The other side of the coin is that the bigger an agency grows, the more bureaucratic it becomes. Personal leadership gives way to hierarchy. The head of the agency no longer recognizes his staff in the elevators. I found working at Ogilvy & Mather more agreeable when it was small, but as I aspired to handling big accounts, I had no choice but to build a big agency.
However, there will always be more small accounts than big ones, so small agencies are not an endangered species. Within the limits of their resources, they can often out-perform the big ones. Creativity is not a function of size. Small can be beautiful.
It puzzles me why so few agencies advertise themselves. Perhaps it is because the partners cannot agree on what to say. Some want to improve their agency’s reputation for ‘creativity.’ Some want to impress prospective clients with their agency’s marketing skills. Some want new business leads in a hurry. Make up your mind which you want – before you start writing house ads.

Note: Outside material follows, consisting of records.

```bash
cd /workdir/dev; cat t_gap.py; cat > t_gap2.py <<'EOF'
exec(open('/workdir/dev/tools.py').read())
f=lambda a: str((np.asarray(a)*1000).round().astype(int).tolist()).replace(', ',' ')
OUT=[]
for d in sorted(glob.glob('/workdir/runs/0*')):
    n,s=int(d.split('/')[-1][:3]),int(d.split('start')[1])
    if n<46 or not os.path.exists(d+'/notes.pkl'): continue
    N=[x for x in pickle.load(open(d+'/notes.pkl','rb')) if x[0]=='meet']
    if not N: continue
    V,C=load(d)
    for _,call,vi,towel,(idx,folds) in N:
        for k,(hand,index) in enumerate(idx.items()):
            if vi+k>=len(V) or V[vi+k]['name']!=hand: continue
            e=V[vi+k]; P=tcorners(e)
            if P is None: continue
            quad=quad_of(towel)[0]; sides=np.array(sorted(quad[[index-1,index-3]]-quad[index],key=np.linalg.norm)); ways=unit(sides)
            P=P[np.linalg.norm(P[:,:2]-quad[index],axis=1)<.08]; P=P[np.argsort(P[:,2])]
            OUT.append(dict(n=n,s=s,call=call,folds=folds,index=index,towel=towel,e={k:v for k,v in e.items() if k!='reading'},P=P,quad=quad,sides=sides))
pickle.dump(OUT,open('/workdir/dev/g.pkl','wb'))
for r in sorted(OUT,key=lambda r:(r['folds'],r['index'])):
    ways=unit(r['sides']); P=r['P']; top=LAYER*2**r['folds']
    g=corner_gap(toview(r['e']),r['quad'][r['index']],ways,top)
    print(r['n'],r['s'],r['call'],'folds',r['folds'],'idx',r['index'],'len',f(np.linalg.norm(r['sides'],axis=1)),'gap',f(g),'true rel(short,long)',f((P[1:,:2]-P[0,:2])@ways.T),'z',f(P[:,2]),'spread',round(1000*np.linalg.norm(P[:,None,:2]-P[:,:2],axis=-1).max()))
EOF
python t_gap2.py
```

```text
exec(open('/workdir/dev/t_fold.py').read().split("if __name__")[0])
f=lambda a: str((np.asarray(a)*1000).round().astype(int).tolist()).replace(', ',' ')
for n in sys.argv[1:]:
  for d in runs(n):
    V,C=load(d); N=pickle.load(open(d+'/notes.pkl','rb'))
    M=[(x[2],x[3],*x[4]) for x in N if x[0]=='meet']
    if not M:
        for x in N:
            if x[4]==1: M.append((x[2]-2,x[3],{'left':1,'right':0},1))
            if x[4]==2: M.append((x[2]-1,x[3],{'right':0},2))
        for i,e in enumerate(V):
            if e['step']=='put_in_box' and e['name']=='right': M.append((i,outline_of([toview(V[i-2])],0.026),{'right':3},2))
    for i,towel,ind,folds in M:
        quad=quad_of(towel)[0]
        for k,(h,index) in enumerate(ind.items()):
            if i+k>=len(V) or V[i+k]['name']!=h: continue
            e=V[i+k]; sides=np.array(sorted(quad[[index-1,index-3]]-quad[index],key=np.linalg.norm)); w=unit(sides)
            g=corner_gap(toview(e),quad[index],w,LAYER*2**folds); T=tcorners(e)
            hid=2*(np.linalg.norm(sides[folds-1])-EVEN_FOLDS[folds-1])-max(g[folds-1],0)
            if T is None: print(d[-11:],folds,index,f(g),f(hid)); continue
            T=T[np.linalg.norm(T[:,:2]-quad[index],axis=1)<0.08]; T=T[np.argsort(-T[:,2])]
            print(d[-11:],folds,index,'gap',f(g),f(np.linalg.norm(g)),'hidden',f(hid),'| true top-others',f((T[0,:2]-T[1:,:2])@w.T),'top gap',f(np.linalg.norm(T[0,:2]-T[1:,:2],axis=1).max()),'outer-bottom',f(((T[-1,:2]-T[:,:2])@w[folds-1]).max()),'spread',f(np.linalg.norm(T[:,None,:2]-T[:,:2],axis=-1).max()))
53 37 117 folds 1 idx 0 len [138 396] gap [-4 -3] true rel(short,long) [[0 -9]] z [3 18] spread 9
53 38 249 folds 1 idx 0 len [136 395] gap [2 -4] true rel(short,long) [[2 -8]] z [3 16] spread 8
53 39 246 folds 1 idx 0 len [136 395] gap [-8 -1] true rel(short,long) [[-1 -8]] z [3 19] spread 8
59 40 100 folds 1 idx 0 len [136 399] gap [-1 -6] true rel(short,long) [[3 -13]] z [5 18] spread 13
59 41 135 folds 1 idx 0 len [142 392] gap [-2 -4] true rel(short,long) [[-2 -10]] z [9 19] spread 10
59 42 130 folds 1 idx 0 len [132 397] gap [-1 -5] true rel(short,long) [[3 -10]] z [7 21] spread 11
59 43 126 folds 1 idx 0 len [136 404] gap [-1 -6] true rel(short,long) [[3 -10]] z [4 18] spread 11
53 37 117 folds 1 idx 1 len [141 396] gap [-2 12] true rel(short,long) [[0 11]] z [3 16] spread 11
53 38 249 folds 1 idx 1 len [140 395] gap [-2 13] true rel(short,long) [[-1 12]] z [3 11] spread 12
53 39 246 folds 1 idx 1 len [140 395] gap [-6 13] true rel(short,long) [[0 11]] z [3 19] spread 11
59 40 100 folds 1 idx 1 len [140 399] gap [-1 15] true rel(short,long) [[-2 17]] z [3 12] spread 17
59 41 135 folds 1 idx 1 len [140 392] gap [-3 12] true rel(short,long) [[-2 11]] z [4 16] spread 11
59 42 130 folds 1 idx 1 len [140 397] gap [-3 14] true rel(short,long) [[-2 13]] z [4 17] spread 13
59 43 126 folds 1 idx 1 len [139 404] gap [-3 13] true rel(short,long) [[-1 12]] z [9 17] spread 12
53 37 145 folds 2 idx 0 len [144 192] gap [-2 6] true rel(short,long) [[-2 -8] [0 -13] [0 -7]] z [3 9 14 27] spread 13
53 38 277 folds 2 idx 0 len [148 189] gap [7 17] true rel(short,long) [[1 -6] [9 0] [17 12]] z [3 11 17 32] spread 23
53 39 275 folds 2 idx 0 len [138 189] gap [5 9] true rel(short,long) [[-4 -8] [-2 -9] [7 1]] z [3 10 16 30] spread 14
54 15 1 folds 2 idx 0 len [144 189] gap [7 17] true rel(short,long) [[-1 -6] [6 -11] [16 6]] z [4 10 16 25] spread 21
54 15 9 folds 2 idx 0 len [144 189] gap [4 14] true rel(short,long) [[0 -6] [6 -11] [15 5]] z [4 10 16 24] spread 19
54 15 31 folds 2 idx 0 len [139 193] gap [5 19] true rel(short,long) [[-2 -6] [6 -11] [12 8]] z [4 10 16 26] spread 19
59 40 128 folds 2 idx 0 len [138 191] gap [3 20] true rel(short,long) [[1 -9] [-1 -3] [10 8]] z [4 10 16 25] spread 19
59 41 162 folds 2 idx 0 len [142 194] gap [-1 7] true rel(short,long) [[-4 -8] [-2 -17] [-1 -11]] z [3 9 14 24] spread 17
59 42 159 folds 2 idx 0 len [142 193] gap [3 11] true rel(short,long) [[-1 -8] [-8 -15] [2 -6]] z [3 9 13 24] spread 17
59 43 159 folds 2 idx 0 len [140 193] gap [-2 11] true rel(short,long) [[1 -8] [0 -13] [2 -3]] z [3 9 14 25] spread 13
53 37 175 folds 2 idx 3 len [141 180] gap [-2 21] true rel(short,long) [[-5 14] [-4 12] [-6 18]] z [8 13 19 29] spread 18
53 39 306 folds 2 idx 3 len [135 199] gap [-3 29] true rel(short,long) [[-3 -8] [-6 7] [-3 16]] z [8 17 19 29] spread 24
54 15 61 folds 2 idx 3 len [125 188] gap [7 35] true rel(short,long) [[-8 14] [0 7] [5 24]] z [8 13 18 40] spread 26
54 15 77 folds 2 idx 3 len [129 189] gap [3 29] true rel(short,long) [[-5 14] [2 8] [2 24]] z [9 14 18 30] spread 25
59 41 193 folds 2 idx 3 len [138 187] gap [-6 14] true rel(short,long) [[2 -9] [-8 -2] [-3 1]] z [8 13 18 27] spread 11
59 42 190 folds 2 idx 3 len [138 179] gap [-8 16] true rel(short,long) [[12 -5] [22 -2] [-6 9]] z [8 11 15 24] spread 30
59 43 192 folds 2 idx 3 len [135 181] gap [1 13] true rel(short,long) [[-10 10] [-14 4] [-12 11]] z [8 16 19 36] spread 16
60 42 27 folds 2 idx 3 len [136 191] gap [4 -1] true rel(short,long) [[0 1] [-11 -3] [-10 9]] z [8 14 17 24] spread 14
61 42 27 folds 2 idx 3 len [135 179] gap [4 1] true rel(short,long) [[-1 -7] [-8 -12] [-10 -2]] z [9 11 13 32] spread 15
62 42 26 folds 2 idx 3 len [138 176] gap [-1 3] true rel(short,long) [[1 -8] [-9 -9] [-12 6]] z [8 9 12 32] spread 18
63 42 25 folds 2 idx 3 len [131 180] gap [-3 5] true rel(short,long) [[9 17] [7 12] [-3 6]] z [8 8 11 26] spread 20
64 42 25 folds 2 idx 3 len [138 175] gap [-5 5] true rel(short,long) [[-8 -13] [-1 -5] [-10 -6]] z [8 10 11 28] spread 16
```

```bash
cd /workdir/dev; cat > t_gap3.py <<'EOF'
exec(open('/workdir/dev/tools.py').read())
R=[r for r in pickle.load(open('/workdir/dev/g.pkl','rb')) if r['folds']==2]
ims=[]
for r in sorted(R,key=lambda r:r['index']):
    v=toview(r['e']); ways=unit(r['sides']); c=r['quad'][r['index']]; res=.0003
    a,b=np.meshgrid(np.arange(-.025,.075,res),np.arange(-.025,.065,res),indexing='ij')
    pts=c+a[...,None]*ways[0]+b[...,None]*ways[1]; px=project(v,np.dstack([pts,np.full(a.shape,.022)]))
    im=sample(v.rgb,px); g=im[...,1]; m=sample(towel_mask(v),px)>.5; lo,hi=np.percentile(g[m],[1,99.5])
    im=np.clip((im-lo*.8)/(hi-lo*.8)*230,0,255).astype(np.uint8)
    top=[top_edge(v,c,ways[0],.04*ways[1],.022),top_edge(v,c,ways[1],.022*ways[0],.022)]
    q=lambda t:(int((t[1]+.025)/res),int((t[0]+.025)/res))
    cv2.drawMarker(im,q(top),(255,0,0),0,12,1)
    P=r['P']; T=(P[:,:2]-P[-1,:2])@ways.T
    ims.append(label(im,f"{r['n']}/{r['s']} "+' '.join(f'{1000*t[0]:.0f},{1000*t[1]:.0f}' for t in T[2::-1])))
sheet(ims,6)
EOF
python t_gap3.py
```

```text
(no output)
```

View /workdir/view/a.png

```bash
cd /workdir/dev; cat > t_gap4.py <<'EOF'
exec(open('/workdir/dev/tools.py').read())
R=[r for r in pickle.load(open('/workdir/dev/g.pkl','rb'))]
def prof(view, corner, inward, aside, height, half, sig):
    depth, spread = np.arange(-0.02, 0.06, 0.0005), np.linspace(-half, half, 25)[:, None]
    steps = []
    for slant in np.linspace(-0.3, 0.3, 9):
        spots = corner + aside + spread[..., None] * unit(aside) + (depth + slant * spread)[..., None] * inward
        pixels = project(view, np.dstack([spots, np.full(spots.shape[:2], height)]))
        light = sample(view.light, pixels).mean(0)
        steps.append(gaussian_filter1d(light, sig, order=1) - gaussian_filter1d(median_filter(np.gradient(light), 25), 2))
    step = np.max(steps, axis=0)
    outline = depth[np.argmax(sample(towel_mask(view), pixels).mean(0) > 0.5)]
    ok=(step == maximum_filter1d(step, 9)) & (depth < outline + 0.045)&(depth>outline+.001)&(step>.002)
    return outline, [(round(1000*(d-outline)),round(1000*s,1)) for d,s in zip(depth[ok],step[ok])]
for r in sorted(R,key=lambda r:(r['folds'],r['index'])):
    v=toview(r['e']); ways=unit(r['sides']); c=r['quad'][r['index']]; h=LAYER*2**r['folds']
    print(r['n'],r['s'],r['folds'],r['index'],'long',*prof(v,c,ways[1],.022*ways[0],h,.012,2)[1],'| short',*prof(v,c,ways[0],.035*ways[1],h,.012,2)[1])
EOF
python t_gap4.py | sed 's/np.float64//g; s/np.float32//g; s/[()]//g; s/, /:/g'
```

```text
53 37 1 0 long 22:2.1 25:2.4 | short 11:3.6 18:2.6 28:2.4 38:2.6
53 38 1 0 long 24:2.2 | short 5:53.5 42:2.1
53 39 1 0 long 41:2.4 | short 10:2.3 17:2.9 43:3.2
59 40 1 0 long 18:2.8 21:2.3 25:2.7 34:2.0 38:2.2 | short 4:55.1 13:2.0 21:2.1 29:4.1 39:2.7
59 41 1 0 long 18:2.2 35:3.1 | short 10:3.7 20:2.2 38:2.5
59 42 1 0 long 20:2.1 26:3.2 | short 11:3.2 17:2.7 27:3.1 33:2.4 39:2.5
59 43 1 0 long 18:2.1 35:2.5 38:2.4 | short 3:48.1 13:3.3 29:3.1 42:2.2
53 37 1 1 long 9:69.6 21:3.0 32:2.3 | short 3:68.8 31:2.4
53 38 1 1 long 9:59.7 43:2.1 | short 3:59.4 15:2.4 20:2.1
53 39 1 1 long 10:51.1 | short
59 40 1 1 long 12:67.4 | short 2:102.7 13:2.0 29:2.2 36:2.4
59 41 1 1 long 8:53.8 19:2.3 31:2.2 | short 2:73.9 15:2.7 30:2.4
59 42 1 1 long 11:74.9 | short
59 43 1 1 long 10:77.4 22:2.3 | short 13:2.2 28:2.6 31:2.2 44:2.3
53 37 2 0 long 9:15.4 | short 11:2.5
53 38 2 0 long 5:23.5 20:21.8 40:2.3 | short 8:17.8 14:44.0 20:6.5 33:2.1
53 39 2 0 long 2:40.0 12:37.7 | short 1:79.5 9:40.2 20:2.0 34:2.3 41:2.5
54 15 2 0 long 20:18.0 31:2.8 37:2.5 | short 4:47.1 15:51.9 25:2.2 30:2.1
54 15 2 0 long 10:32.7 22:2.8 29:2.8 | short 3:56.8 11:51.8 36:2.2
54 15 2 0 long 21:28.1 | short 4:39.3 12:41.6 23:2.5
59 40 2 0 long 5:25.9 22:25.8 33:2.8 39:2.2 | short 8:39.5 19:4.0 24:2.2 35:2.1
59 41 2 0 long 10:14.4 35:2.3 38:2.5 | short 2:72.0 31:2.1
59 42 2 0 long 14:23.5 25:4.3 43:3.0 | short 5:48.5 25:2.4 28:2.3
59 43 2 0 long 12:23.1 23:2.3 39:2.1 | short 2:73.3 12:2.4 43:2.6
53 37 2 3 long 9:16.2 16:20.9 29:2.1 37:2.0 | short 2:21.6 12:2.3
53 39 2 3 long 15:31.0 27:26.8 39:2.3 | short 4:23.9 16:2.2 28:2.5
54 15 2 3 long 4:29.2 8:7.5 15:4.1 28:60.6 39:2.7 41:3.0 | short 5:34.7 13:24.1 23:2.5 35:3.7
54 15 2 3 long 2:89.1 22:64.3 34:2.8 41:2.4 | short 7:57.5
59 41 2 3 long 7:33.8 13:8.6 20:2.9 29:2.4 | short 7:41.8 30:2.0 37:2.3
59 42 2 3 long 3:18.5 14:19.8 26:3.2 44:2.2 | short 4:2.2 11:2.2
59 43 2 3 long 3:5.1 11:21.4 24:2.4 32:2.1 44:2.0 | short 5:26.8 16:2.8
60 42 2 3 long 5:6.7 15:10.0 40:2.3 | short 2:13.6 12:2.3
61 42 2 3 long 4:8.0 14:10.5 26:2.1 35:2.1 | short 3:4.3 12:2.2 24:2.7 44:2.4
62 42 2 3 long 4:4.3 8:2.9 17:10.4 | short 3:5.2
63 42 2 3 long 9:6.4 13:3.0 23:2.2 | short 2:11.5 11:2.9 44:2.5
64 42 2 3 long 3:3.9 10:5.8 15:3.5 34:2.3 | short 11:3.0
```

Direct mail is probably the most efficient medium for your house campaign. If you can scrape up the money, use space advertising as well, but don’t start it unless you mean to do it consistently. Young & Rubicam advertised in every issue of Fortune for 40 years.
Left alone, copywriters write house ads to impress other copywriters, and art directors make layouts to impress other art directors. But trendy layouts and fancy copy don’t impress prospective clients who have come up through finance, production or sales. Writing house ads is a job for copywriters who can think like top-level businessmen. They should also be endowed with patience; it took me 22 years to get my first house ads approved by my partners.
The purpose of my ads was to project the agency as knowing more about advertising. You may argue that this strategy was ill-advised, knowledge being no guarantee of ‘creativity.’ But at least it was unique, because no other agency could have run such advertisements – they lacked the required knowledge. My ads not only promised useful information, they provided it. And they worked – in many countries.
But watch out: your clients will read your house advertisements. If you boast about your genius for brilliant ideas, you run the risk that they will ask you why you don’t give them brilliant ideas.